All this has to do with that moment in the trailer where a suited up Pepper protects Tony from the falling debris. In that moment he’s being taken care of, he’s being saved by the person he usually saves.
There’s even more to it though. Presumably Tony orders the suit to go after Pepper (I say presumably because in that teaser Tony ordering the armor to fly is from a different scene) as the mansion’s crumbling around them. He does this at his own expense, he has the suit protect her not him. Tony’s no longer the selfish git he used to be. Remember in The Avengers when he’s arguing with Captain America? Steve calls him out on being self-serving, on always trying to find a way out. That moment of him opting to just save Pepper as opposed to suiting up himself and fighting out shows just how far he’s come.

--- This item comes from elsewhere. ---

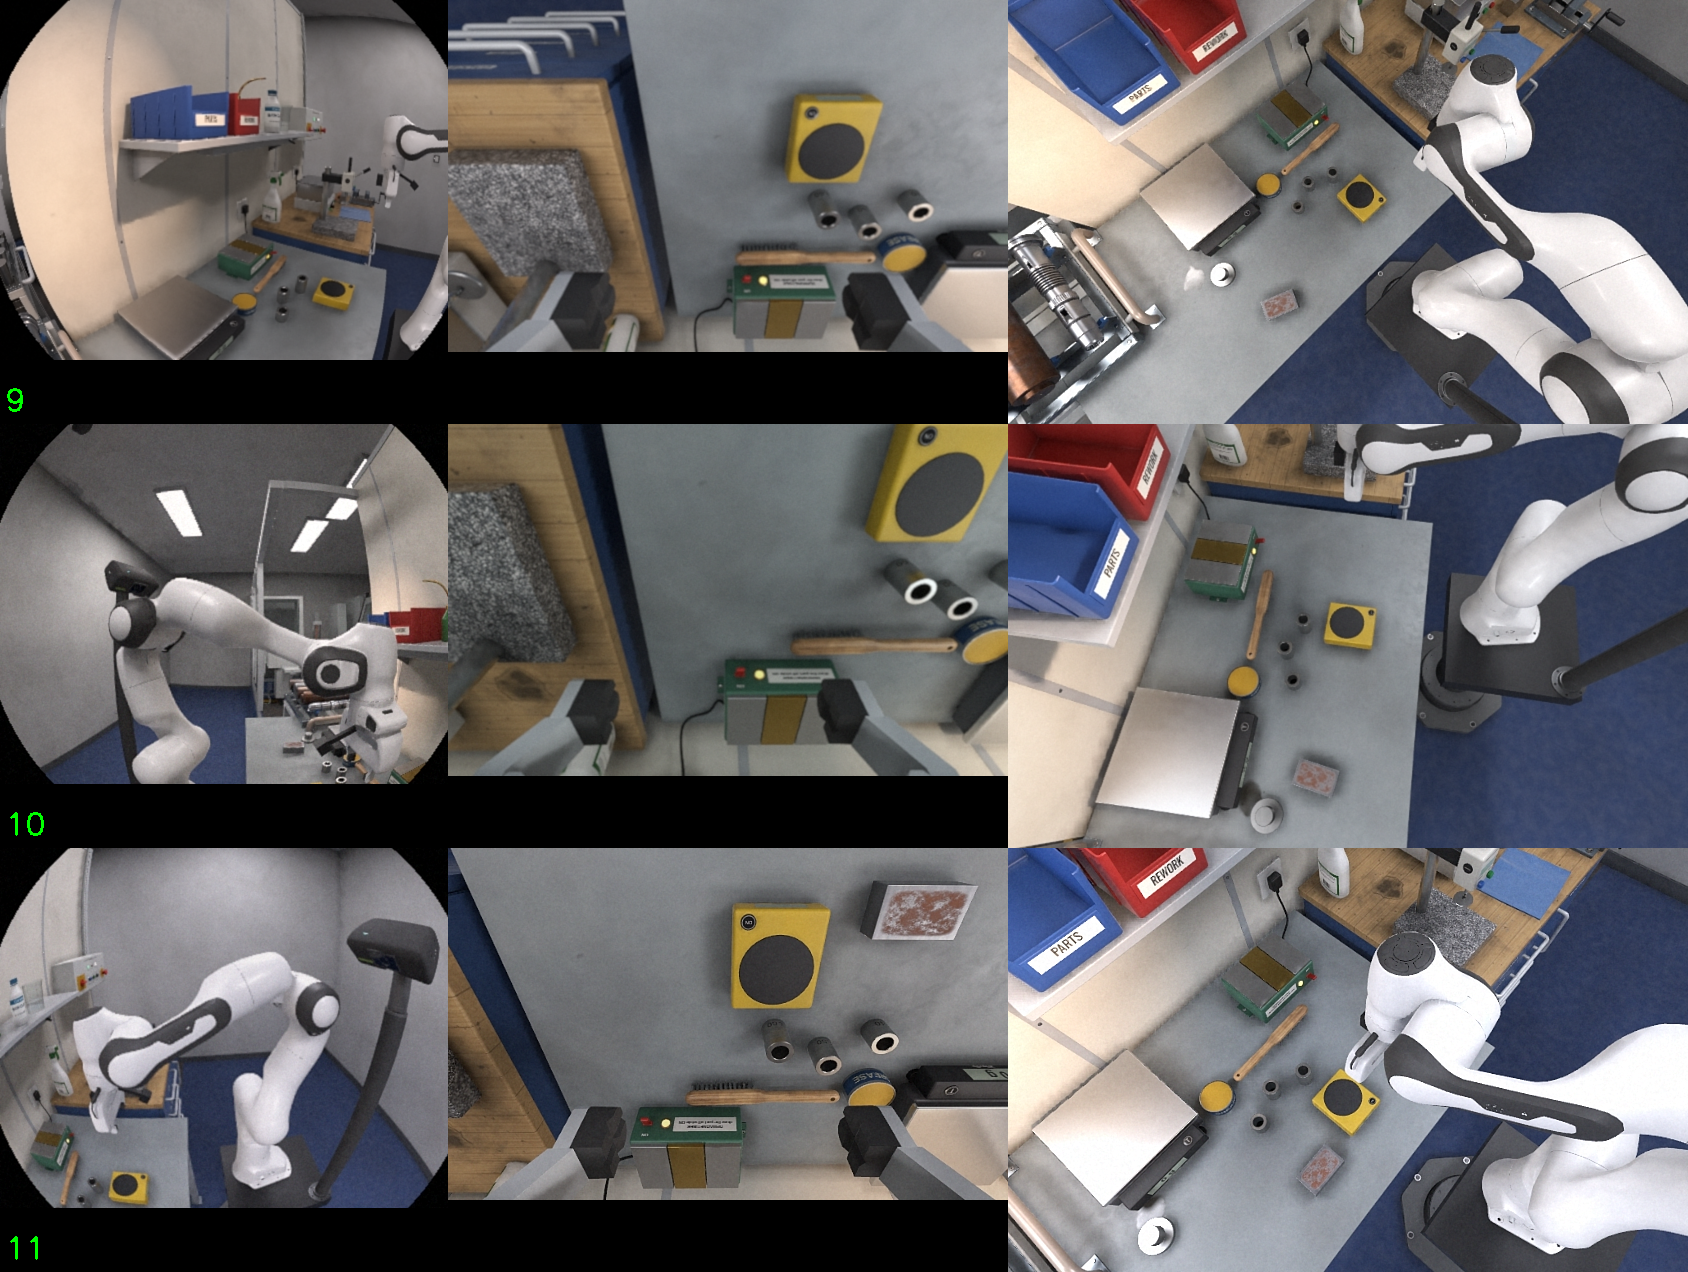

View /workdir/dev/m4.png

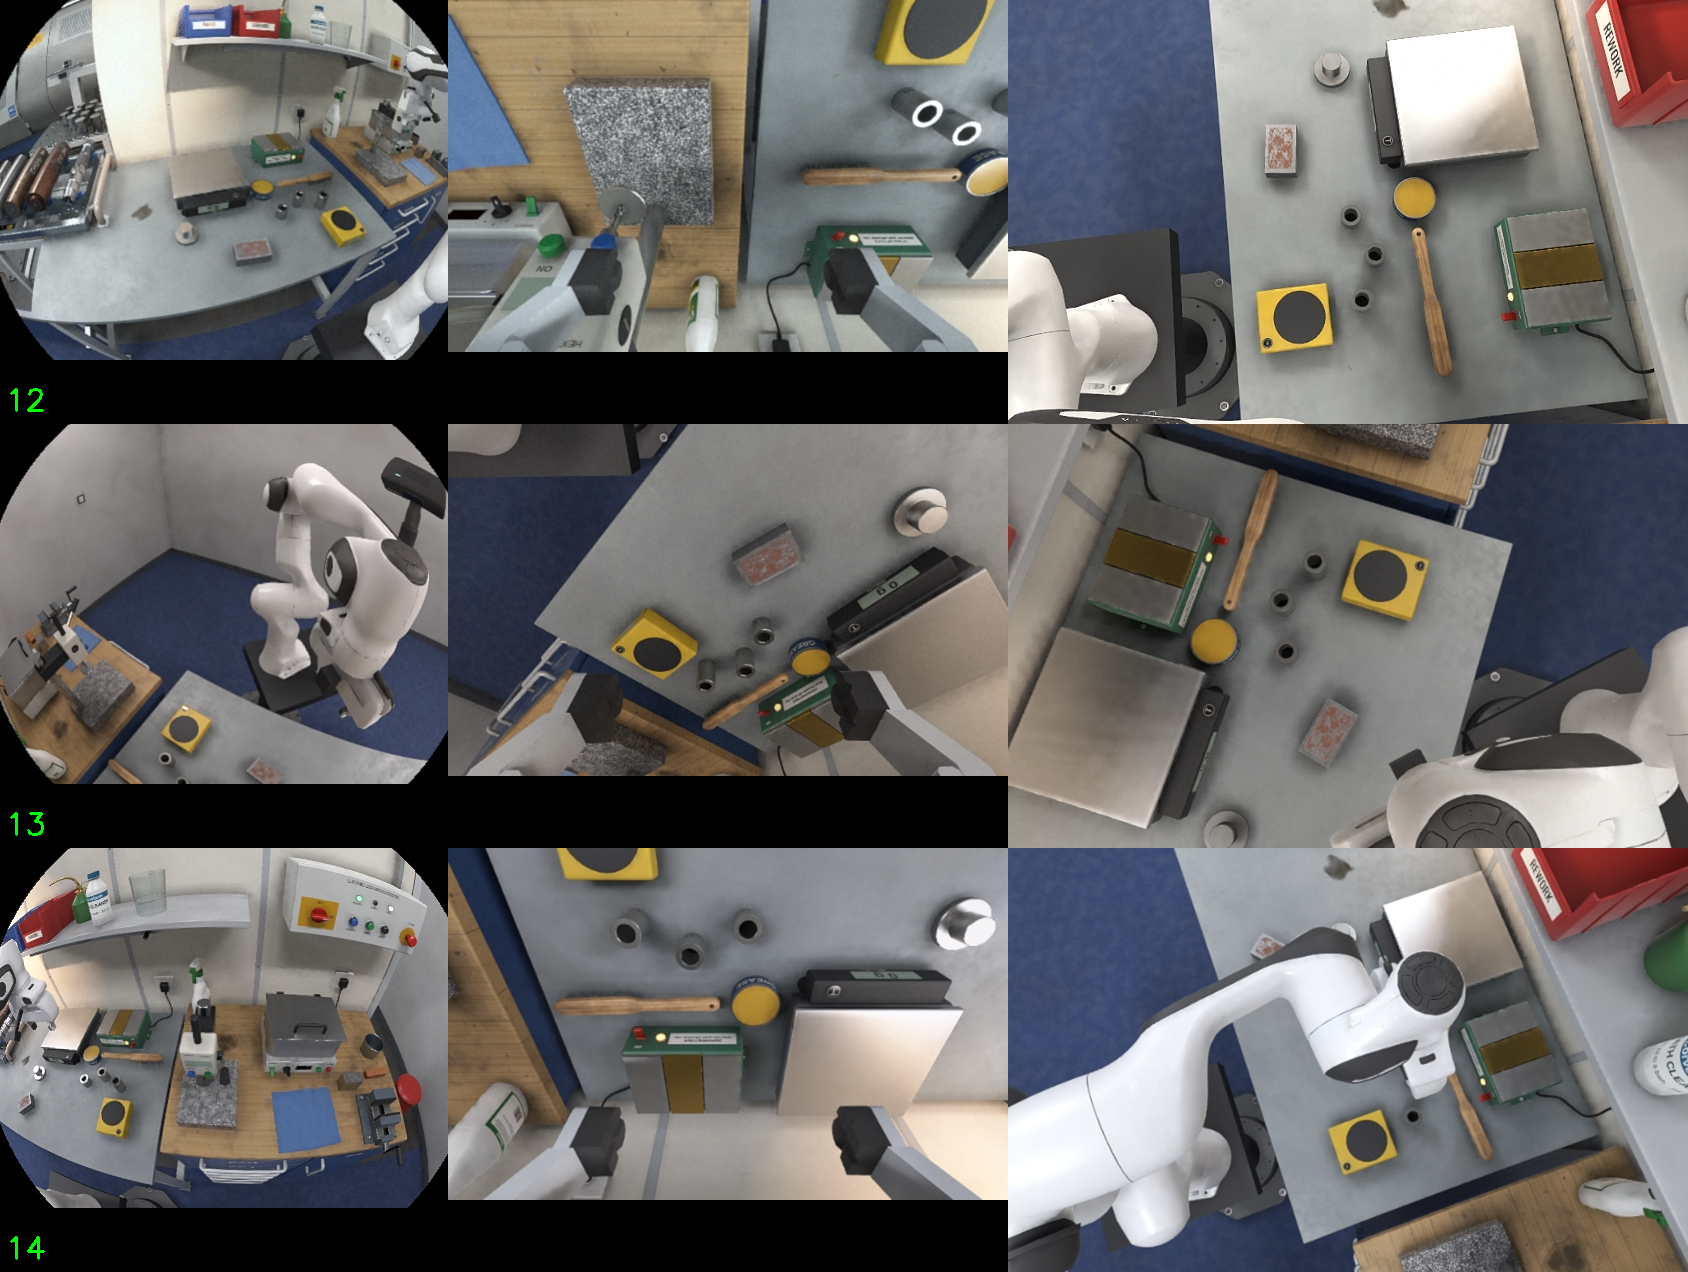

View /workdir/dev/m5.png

“I got you,” Pepper tells Tony upon saving him. It’s a weird turn for him, but not unwelcome. Tony, who’s usually sticking it out alone, now has someone saving him. He’s not alone anymore. In another trailer we see him and Rhodey getting ready for what I’m going to assume is the final battle. He’s grown out of his prideful independence and learned to rely on others.
But he still protects them. “I got you first,” after all.
By the way, Iron Man 3 comes out in 33 days. This won’t be the last post on Iron Man 3. My apologies. Actually, no, I don’t apologize.